Глаза привыкали к темноте. Наконец она разглядела силуэт человеческой фигуры. Через миг кто-то резко шагнул к ней и схватил за запястье. Инна Карловна, не сдерживая себя, заорала.
– Тише, Инна Карловна, зачем кричишь, дорогая? – она услышала в темноте ласковый шепот деда Армена.
– А… – Она глубоко и часто задышала. – А вы зачем лампочку выкрутили?
– Я не выкрутил, я просто свет выключил. Когда Инны Карловны нет, экономить электричество надо. – Он отпустил ее руку и злобно прошипел: – Дармоеды проклятые счетами конскими завалят потом.
Инна Карловна потерла запястье.
– А… где… где же вы были все это время? – неловкий вопрос сам собой выскочил из ее рта.
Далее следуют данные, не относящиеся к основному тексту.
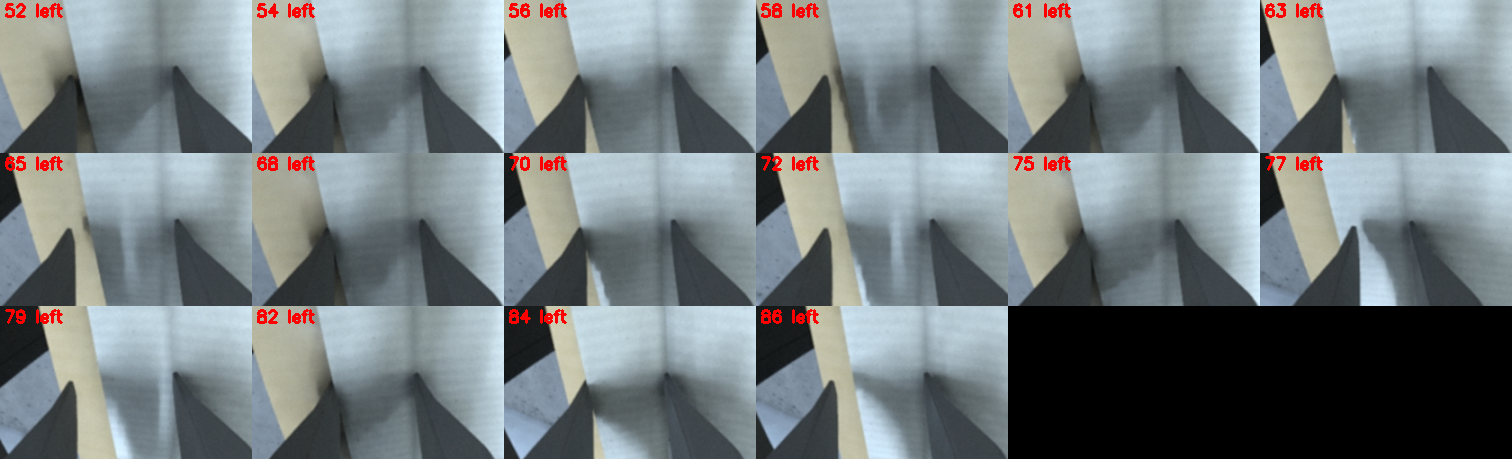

Она закусила губу.
– J’étais un peu malade, mais je vais mieux maintenant[7].
– …мэ жювэ мью… – на автомате повторила Инна Карловна, словно за школьным учителем.
Дед Армен вновь взял ее за руку. Теперь он был так близко, что она могла разглядеть его большие черные глаза, в которых отражался свет уличного фонаря. Его белесая щетина почти пришвартовалась к ее подбородку.
– На кровати с температурой мухайдокался, – спокойно произнес он. – Подцепил хворь от Инны Карловны, а ее снова ведь никак нельзя заражать. У Инны Карловны же школа!
Она зажмурила глаза, подставляя темноте приоткрытые губы.
Дед Армен снова чем-то зашуршал и отпрянул, проходя мимо нее к подъездному окну.
– Куда вы? – Инна Карловна горячо шепнула в темноту.